Une pression artérielle élevée est responsable d’une mortalité prématurée estimée à 10 millions de morts dans le monde, dont 4,9 millions par pathologies cardiaques ischémiques et 3,5 millions par AVC. Ce rappel annoncé en préambule de la mise à jour des recommandations européennes ESC/ ESH veut justifier l’attitude plus agressive préconisée dans cette actualisation 2018. Comme dans la précédente version de 2013, la définition de l’HTA reste identique, avec une PA ≥ 140/90 mmHg. Le texte européen est moins offensif que les guidelines américaines (2017) qui ont adopté le seuil de 130/80 mmHg pour définir une HTA, ce qui impose outre-Atlantique un traitement médicamenteux chez des personnes seulement considérées comme ayant une pression artérielle “normale haute” en Europe.
Objectif 130/80
Néanmoins, la nouveauté européenne est qu’il est désormais recommandé de ne plus se contenter de traiter en vue de descendre sous les 140/90, mais de viser les valeurs de 130/80, voire moins (mais pas en deçà de 120/70) chez la plupart des patients hypertendus, en particulier les moins de 65 ans. Un objectif plus agressif que les recommandations de la Société française d’hypertension artérielle qui visent 130-139 et moins de 90 mmHg. Les cibles tensionnelles ont été individualisées pour chaque catégorie d’hypertendus : entre 120 et 130 mmHg chez les moins de 65 ans et éventuellement chez les patients en post-AVC/AIT (selon les comorbidités et le niveau de risque), 130 mmHg ou moins chez les diabétiques et/ou coronariens, entre 130-140 mmHg en cas de maladie rénale chronique ou d’un âge supérieur ou égal à 65 ans. La pression diastolique doit être inférieure à 80 mmHg mais jamais à 70 mmHg. « En 2018, le traitement de l’HTA est moins conservateur qu’auparavant chez les personnes âgées et très âgées », fait remarquer le Pr Bernard Vaïsse, président du Comité français de lutte contre l’hypertension artérielle. « Des seuils plus bas, entre 130 et 140 mmHg, mais pas moins de 130 mmHg, doivent être atteints respectivement chez les hypertendus de 65-79 ans et les 80 ans ou plus, à adapter à l’âge biologique plutôt qu’à l’âge civil, et à la tolérance médicamenteuse. »
Bithérapie dès 160 mmHg
Afin d’améliorer l’efficacité et l’observance des traitements, les experts européens misent désormais sur une bithérapie d’emblée. Selon les précédentes recommandations – qui restent préconisées en France – la monothérapie était la règle, avant d’opter pour une bithérapie en cas d’échec. Cette dernière permet de contrôler 60 à 70 % des hypertendus (vs 40 % pour une monothérapie). Cette stratégie de double thérapie ne concerne pas les hypertendus de grade 1 (140-159/90- 99 mmHg) surtout si leur systolique est inférieure à 150 mmHg, ni les 80 ans ou plus, ni les très fragiles.
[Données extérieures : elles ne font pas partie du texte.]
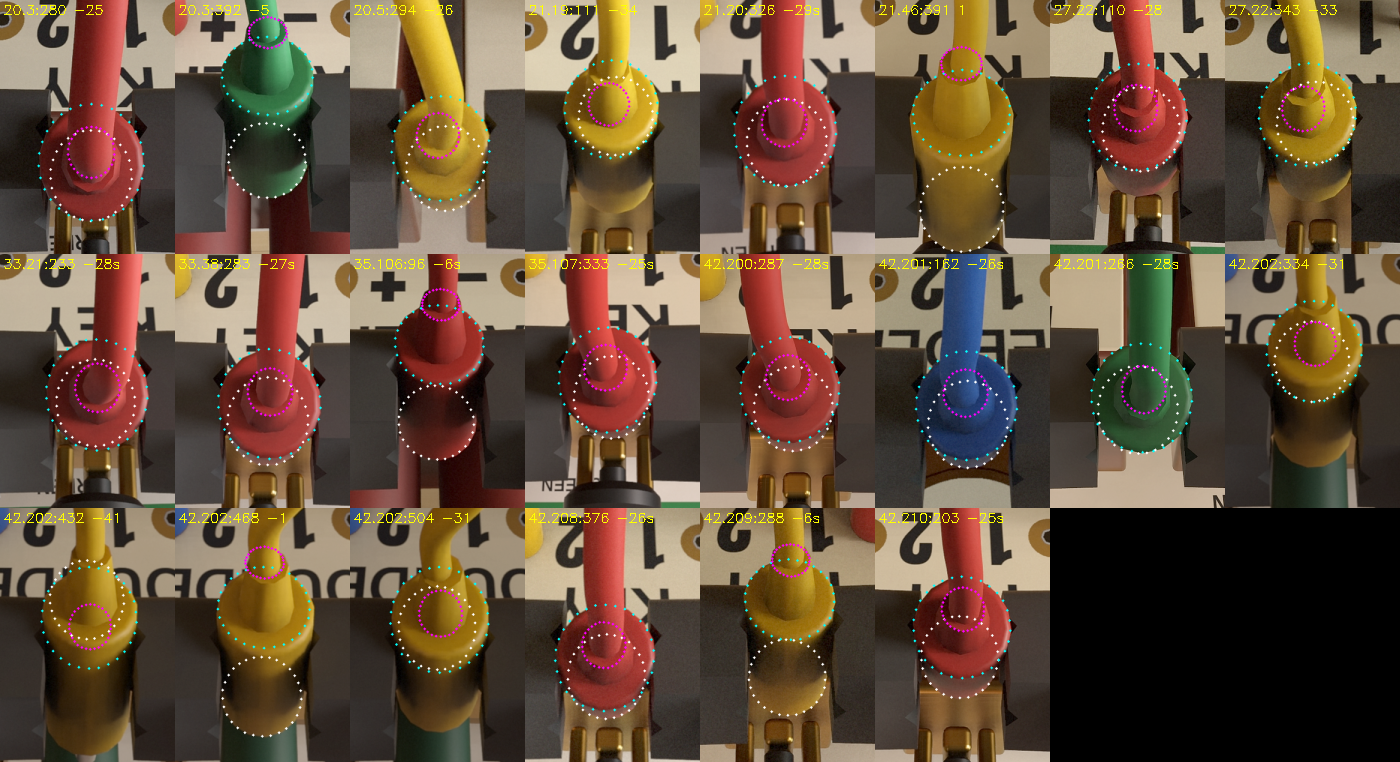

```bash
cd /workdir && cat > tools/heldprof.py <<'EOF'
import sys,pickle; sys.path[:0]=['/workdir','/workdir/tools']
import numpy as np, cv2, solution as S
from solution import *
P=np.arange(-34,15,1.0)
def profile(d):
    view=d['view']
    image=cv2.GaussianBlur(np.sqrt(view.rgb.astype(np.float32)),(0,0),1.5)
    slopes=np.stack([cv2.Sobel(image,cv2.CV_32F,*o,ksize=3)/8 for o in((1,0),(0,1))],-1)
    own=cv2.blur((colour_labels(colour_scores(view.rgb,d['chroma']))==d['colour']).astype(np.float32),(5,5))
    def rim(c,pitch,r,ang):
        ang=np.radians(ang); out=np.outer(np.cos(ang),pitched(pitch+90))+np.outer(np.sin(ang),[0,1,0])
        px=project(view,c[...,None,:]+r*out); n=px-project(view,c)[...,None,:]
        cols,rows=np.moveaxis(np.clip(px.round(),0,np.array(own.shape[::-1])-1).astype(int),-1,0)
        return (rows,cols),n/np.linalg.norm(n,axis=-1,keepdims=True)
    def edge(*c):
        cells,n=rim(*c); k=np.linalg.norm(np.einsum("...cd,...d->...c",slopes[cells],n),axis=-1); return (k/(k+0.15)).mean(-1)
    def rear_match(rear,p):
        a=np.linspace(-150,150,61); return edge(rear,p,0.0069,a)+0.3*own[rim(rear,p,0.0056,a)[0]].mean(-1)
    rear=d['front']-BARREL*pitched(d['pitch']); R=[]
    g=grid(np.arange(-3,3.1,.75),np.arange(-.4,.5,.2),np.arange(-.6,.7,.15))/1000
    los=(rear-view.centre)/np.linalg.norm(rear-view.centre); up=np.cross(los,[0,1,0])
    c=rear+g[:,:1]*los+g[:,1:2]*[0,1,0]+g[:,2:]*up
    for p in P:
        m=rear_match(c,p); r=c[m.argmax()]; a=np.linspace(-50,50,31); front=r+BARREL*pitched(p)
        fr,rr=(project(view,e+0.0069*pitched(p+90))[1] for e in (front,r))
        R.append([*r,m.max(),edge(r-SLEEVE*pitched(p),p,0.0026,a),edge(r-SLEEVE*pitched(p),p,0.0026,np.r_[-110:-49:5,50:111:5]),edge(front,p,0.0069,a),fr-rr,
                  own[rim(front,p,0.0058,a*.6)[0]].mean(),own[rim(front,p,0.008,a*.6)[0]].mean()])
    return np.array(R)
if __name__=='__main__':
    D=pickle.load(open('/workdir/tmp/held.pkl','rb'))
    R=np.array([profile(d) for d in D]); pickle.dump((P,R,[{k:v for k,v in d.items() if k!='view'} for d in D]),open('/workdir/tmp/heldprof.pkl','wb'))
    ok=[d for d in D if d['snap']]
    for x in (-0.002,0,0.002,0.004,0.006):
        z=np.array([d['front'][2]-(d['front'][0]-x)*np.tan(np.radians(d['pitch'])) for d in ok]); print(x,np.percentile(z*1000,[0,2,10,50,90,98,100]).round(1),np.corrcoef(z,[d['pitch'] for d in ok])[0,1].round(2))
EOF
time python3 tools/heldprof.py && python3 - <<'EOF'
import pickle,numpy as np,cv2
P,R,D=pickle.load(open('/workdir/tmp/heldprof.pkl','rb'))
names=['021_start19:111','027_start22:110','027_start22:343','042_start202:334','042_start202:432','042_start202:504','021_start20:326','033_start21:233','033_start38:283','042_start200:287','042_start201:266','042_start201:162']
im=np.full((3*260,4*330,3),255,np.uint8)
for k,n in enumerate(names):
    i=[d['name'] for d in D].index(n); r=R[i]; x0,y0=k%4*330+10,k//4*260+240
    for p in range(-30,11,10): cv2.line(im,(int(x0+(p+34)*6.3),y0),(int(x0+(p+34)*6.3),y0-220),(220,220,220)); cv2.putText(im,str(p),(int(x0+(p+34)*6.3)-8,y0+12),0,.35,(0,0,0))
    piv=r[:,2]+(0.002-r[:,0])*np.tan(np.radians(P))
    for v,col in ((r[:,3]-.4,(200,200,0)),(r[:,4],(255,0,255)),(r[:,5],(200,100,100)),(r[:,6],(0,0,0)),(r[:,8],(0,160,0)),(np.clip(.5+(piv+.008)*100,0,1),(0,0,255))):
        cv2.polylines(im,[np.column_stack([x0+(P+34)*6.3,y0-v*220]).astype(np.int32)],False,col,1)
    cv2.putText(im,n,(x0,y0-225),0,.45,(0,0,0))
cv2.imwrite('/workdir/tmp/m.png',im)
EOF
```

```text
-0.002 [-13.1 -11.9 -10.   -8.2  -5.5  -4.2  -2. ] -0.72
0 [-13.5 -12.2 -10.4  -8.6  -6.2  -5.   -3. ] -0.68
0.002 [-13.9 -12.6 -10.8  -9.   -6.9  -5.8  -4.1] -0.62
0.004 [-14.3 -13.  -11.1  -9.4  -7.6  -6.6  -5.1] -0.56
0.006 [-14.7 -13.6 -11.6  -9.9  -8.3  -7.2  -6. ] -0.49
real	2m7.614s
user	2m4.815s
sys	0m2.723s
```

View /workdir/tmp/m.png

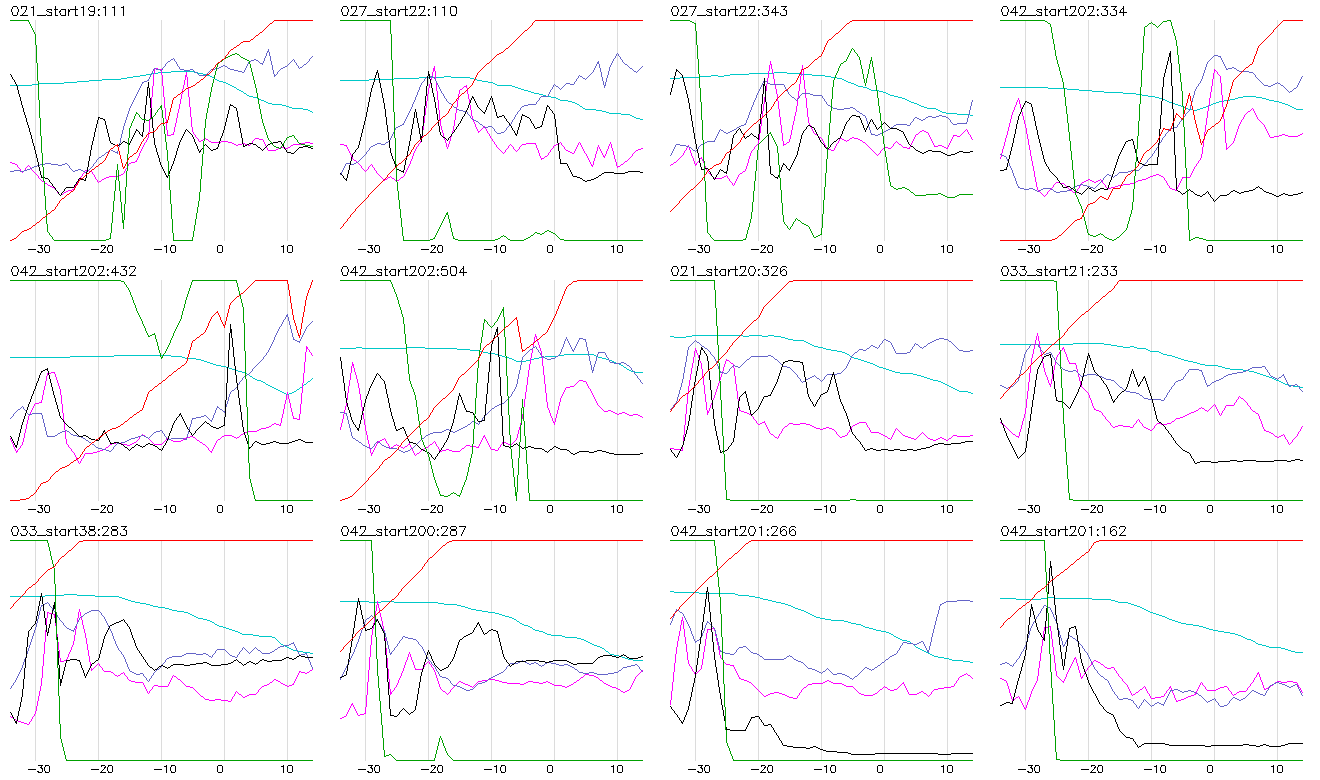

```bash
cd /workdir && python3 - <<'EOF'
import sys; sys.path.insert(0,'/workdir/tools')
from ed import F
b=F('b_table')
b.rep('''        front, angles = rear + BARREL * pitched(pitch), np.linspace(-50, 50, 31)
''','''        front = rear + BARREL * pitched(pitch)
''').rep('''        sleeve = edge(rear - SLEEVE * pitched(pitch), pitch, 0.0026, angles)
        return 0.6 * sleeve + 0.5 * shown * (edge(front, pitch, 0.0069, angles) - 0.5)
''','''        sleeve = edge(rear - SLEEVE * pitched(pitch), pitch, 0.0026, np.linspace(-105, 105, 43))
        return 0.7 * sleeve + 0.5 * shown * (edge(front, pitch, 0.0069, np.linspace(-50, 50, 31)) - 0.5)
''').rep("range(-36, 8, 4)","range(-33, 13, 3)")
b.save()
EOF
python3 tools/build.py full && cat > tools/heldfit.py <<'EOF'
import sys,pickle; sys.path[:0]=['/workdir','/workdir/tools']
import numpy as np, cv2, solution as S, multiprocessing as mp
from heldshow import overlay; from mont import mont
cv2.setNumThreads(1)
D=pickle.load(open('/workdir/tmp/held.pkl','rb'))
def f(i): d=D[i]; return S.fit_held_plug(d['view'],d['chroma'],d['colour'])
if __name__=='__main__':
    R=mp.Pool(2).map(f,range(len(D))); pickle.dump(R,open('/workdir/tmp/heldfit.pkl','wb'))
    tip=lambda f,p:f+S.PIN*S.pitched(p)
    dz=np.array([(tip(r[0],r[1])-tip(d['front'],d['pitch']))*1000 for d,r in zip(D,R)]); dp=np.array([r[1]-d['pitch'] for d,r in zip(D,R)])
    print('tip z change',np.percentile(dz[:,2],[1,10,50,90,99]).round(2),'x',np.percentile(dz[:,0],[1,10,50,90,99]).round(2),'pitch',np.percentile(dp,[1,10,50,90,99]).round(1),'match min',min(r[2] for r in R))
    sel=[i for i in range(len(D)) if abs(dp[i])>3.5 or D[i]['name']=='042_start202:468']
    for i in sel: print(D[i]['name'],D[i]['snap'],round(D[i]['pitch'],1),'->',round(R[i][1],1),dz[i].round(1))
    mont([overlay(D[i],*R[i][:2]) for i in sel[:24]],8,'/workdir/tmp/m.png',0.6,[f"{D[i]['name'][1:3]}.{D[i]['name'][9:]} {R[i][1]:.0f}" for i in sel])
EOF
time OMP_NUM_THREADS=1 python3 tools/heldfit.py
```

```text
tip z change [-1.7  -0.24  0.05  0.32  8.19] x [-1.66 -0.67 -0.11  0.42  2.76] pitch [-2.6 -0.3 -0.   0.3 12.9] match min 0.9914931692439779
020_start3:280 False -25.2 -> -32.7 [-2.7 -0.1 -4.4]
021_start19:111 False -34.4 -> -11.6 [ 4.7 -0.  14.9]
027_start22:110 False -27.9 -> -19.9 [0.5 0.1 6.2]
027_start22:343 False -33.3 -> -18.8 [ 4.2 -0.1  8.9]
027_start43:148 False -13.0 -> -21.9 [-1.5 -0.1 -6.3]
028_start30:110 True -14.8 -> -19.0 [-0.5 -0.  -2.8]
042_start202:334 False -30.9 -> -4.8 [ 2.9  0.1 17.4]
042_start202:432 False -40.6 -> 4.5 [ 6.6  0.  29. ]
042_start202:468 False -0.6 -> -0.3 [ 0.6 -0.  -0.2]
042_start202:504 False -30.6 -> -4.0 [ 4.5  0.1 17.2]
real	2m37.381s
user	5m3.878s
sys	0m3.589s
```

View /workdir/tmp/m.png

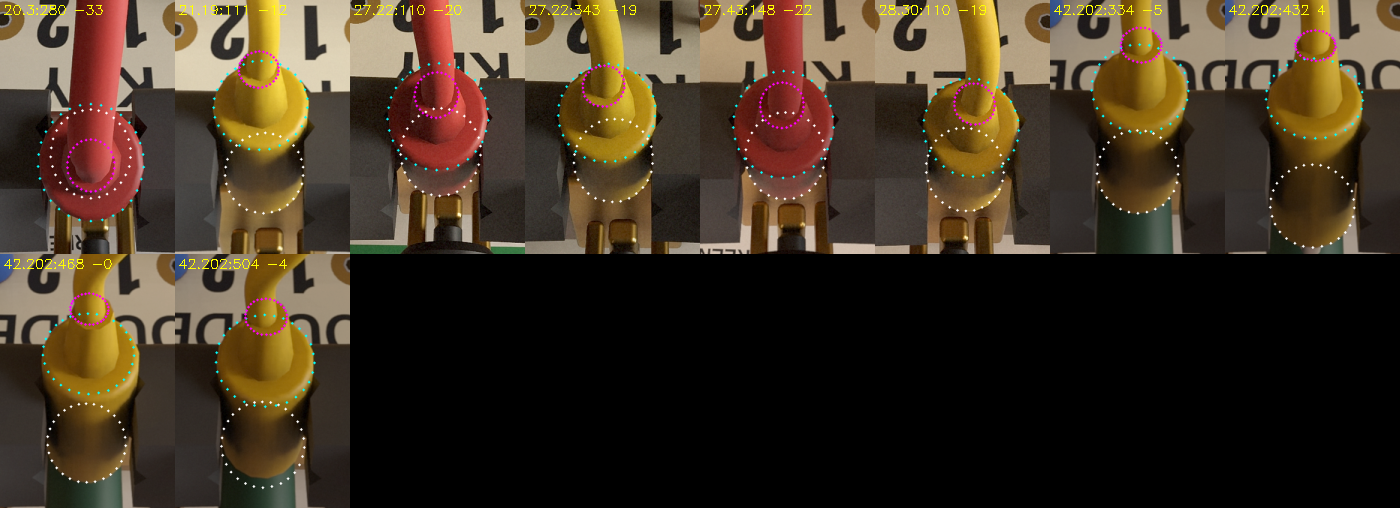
En matière de molécules, les guidelines européennes valident toutes les combinaisons médicamenteuses, en dehors de l’association de deux bloqueurs du système rénine-angiotensine (ARA II et IEC). La bithérapie initiale en un unique comprimé comporte un bloqueur du système rénine-angiotensine et un inhibiteur calcique ou un diurétique. « Selon les enquêtes, en France, seules 60 % des bithérapies prescrites sont conformes aux guidelines », souligne Bernard Vaïsse : « Celles qui ne le sont pas comportent des alpha-bloquants voire des bétabloquants, chez les plus de 60 ans où ils sont pourtant moins efficaces. Ces molécules devraient être remplacées par un anticalcique. » En cas d’échec, le principe est identique, avec une trithérapie en association fixe et l’ajout d’un diurétique (de l’anse en cas d’insuffisance rénale eGFR < 30). À noter qu’en France, la trithérapie fixe n’est pas remboursée par l’Assurance maladie – une aberration pour beaucoup de spécialistes.
Enfin, nouveauté des guidelines européennes, si l’hypertension est résistante, on ajoute de faibles doses de spironolactone à la trithérapie en monoprise, protocole déjà conseillé en France. S’il elle est mal tolérée, on préférera un autre diurétique (eplerenone, amiloride, thiazide/diurétique thiazidique ou de l’anse), un alpha-bloquant (doxazosine) ou un bétabloquant (bisoprolol). Cette dernière classe doit d’ailleurs être envisagée à chaque étape lorsqu’il existe une indication spécifique (angor, insuffisance cardiaque, post-IDM, fibrillation atriale, femmes jeunes ou enceintes).